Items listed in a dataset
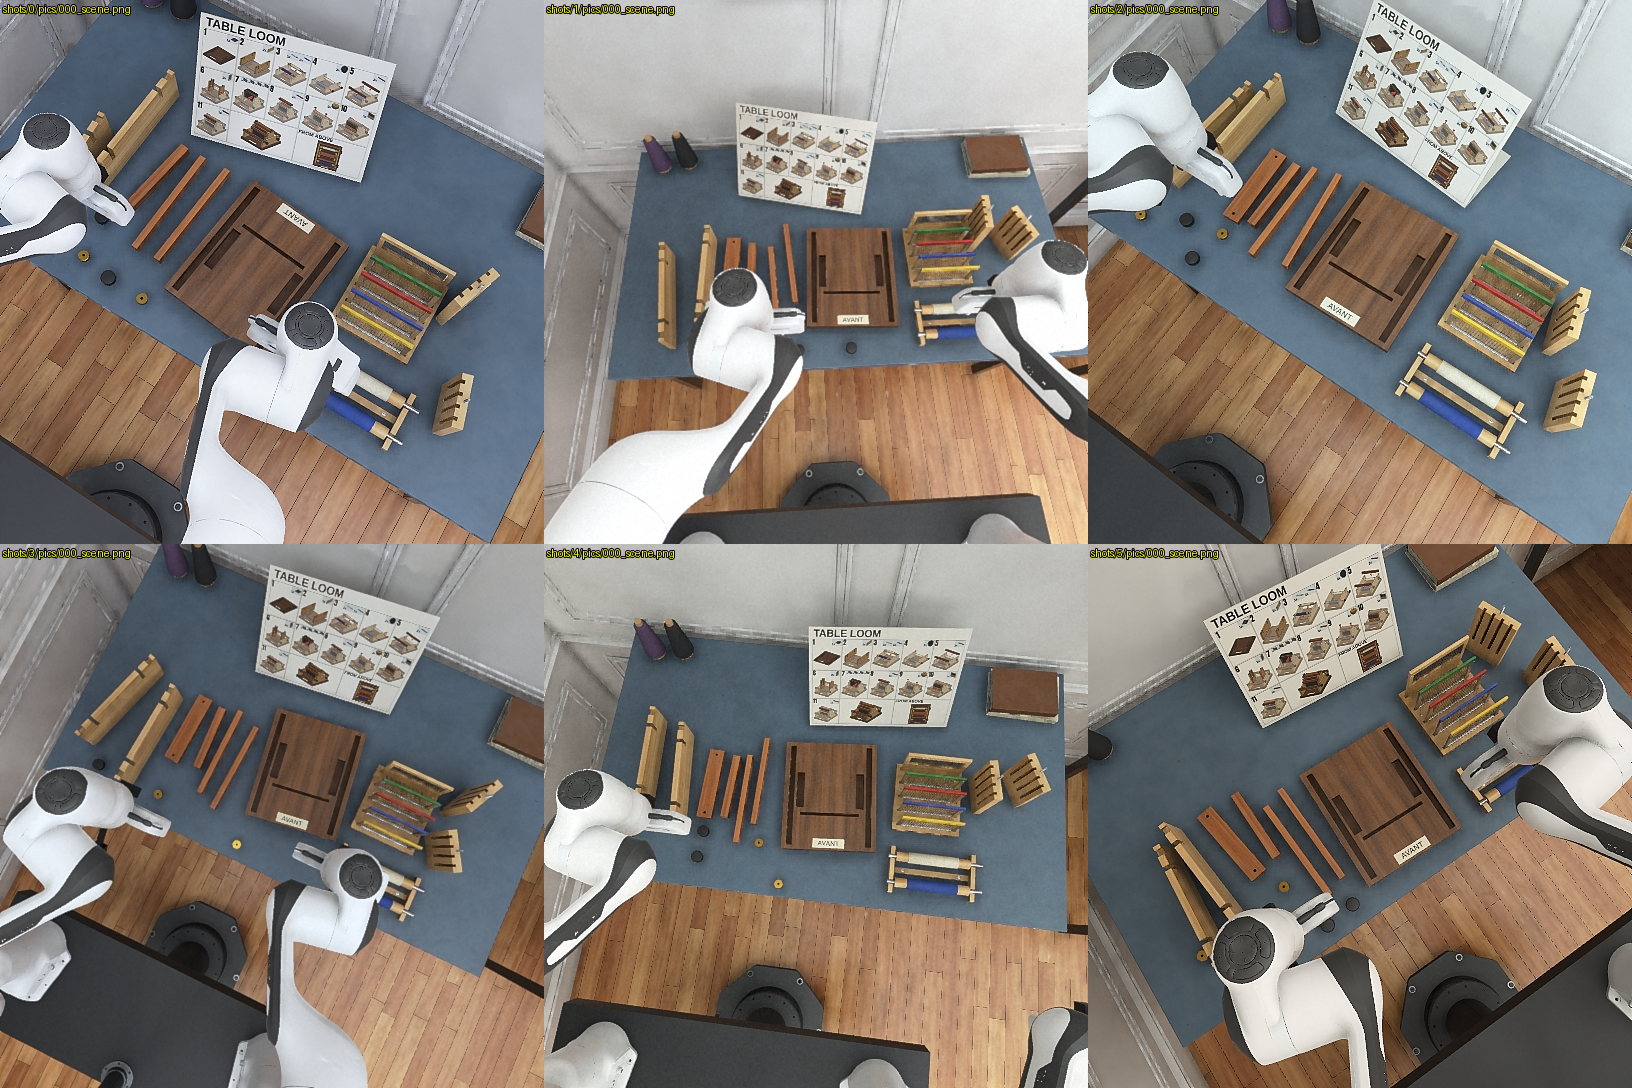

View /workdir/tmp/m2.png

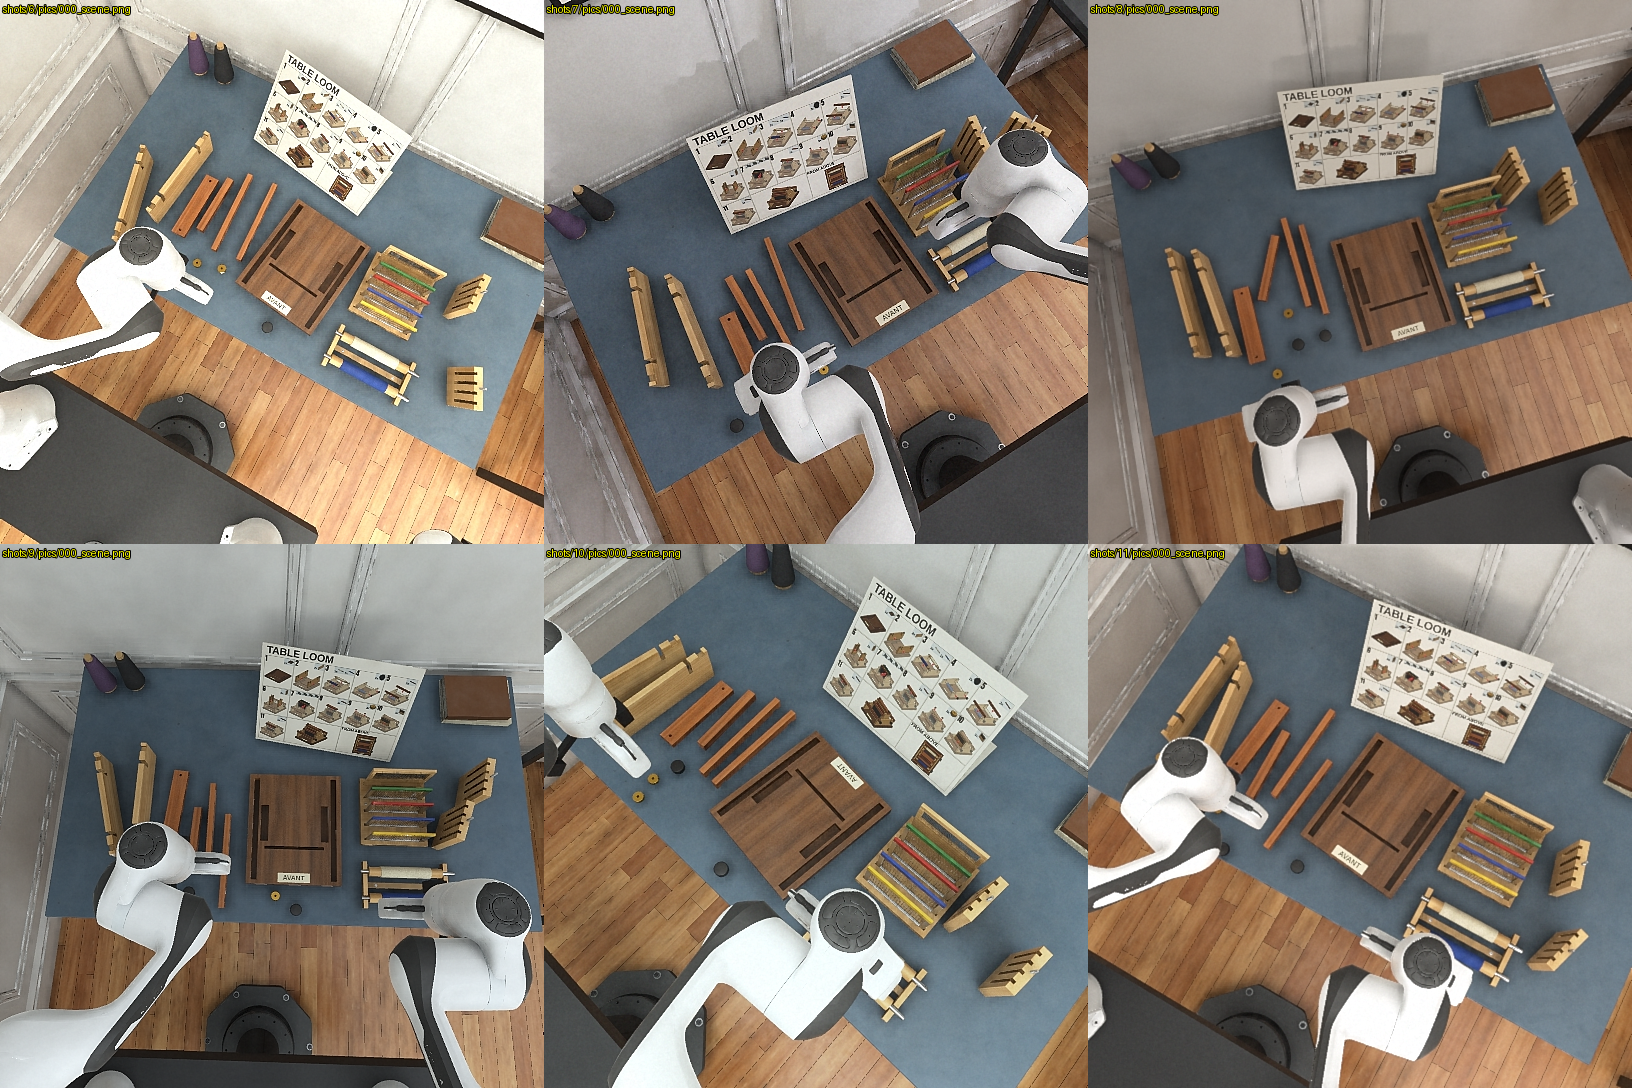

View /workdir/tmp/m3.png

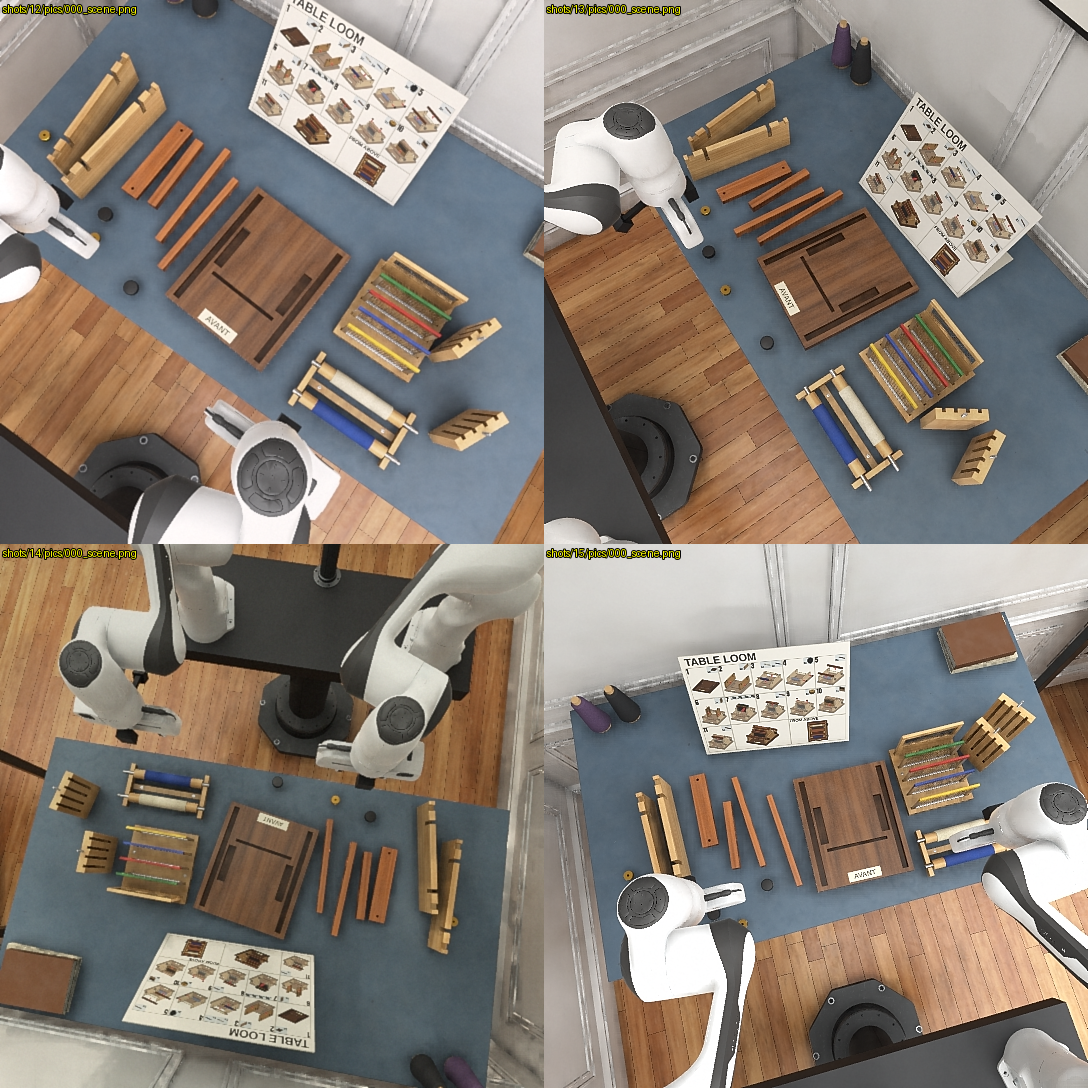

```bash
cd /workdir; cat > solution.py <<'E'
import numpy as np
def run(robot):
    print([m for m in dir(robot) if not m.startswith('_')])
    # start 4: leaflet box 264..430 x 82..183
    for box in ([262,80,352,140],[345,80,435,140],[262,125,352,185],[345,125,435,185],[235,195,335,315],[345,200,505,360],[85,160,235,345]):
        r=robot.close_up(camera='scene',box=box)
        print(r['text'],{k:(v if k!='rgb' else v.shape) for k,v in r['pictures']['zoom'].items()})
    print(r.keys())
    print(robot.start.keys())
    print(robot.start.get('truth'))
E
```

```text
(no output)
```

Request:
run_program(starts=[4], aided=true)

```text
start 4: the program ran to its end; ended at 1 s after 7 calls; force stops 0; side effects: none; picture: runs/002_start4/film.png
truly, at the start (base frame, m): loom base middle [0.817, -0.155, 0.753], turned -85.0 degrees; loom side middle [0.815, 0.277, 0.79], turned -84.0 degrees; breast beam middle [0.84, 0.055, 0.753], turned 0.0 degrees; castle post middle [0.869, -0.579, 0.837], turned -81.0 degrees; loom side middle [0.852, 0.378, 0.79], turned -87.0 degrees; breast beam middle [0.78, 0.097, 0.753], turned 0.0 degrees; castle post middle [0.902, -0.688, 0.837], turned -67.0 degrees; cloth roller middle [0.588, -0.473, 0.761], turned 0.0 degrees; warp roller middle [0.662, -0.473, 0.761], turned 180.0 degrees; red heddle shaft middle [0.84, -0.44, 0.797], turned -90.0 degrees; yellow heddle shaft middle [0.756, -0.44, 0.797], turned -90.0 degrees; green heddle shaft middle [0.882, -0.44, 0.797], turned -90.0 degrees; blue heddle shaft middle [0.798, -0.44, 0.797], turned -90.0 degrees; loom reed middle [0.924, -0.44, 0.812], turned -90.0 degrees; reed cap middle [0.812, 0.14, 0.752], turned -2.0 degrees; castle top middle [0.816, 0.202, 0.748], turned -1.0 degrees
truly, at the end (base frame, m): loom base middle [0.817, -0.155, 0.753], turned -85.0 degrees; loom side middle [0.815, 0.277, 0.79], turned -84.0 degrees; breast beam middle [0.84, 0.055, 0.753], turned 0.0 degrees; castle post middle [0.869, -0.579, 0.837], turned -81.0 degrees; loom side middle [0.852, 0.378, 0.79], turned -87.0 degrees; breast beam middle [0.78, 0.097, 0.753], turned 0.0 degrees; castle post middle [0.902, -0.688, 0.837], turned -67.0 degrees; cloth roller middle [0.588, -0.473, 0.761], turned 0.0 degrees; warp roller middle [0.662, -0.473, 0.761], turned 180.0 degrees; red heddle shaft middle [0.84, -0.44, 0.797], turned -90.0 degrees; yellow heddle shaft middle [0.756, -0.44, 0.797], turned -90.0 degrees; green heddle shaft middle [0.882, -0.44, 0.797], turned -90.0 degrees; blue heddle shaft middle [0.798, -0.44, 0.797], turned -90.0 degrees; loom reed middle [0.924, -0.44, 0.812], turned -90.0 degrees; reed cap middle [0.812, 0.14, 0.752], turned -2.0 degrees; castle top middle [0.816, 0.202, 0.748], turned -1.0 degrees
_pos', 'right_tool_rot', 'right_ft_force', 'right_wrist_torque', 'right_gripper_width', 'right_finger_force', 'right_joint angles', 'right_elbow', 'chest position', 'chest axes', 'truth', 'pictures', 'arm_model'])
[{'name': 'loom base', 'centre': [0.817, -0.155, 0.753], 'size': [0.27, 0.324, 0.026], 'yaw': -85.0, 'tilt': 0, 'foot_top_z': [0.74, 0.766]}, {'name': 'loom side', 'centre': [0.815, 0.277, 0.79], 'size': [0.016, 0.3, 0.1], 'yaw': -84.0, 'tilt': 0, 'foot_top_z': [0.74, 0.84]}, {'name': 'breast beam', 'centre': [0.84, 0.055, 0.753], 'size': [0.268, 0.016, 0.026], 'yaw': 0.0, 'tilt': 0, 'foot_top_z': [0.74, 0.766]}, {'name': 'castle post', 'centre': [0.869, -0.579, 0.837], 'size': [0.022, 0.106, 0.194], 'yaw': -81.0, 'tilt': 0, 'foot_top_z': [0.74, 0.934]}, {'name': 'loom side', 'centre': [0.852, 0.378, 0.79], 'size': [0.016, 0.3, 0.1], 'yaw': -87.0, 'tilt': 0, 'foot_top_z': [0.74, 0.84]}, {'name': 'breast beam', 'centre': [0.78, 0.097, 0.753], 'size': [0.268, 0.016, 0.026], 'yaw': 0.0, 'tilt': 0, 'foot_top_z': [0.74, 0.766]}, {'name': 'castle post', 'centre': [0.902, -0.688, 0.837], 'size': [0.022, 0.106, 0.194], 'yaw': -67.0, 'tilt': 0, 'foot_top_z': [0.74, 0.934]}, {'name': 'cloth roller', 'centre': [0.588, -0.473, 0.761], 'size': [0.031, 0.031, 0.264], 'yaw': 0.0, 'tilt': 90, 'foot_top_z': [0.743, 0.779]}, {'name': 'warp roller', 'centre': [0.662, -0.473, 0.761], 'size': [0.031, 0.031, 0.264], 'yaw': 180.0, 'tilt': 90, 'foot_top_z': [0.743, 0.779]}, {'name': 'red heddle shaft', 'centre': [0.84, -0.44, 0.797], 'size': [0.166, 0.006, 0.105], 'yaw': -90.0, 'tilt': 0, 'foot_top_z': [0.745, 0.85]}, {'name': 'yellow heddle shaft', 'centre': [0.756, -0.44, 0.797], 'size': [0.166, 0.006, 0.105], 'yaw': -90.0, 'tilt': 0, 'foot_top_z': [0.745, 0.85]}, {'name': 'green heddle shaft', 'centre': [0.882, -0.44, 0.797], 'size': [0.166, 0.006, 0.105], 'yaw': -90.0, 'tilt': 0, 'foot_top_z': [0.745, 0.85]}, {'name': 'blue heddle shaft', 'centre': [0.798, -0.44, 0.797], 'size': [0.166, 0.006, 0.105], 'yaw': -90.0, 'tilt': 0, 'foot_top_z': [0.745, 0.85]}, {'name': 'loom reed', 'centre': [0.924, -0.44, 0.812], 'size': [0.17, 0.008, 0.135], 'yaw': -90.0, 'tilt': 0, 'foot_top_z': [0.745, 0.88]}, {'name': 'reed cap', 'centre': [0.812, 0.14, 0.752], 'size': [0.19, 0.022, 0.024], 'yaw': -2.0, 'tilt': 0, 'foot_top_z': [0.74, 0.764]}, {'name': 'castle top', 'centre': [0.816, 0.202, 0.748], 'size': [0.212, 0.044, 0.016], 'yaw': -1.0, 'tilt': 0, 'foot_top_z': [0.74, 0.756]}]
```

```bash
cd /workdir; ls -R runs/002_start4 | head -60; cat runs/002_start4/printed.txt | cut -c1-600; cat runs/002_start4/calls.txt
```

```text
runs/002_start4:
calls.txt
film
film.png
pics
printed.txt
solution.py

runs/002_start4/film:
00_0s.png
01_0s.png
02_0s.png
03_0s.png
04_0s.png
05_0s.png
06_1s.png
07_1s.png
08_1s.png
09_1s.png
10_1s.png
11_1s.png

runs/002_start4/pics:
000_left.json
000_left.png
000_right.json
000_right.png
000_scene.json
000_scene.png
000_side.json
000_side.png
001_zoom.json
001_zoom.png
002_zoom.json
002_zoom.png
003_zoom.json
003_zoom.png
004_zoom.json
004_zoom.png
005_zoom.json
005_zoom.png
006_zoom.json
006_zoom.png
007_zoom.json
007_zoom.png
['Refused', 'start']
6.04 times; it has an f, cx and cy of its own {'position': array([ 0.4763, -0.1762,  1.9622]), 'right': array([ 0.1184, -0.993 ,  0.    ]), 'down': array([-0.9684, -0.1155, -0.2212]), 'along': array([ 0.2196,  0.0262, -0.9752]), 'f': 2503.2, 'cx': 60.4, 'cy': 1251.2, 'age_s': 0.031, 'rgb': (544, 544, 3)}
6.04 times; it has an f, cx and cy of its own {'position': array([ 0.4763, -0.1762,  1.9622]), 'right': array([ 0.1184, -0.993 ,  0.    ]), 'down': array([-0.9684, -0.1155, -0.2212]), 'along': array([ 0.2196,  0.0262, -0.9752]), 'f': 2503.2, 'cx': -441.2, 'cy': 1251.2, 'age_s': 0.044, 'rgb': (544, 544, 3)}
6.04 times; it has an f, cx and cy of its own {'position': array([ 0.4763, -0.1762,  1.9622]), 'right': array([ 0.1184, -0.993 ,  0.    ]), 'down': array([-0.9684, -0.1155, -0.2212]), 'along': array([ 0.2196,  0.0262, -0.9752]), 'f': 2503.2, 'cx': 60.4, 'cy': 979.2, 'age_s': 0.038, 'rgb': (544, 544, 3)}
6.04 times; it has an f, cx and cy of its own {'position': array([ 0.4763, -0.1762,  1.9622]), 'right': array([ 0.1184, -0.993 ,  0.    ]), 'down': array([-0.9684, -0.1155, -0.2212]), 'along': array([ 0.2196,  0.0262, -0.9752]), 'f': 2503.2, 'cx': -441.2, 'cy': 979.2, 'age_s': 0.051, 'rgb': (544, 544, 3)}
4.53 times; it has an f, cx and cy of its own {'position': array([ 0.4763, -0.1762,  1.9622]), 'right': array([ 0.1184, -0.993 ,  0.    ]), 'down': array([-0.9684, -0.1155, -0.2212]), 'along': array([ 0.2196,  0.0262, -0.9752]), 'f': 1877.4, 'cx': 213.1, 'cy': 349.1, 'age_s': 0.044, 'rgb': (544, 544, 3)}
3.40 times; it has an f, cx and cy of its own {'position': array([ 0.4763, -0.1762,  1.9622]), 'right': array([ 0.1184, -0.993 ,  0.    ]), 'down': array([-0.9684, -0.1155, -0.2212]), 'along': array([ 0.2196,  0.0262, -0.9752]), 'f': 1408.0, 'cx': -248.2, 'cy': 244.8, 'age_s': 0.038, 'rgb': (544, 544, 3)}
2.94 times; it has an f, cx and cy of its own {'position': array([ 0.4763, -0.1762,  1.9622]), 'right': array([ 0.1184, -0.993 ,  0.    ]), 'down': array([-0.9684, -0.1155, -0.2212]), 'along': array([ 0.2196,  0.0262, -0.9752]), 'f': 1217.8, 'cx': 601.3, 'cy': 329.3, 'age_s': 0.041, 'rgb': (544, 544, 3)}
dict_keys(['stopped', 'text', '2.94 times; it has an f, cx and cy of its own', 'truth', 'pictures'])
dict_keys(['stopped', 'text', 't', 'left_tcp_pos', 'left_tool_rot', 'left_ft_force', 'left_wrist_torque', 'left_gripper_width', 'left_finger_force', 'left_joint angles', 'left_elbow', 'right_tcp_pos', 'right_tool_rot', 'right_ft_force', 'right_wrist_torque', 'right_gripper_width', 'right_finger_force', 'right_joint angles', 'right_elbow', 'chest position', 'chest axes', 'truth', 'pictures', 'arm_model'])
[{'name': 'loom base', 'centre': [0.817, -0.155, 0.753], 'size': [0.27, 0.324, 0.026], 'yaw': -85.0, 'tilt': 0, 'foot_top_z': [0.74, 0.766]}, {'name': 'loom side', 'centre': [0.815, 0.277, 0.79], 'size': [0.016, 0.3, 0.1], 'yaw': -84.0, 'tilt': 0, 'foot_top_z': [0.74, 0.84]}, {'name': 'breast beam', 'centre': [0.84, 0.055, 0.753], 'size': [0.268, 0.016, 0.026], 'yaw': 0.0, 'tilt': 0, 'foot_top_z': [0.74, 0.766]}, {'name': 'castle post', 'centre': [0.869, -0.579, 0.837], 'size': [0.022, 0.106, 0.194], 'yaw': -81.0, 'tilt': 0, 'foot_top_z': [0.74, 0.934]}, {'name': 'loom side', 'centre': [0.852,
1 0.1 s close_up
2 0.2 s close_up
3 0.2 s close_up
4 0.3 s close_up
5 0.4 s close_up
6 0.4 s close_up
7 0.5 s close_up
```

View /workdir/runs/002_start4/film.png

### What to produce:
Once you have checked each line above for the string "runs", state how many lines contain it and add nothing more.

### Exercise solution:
6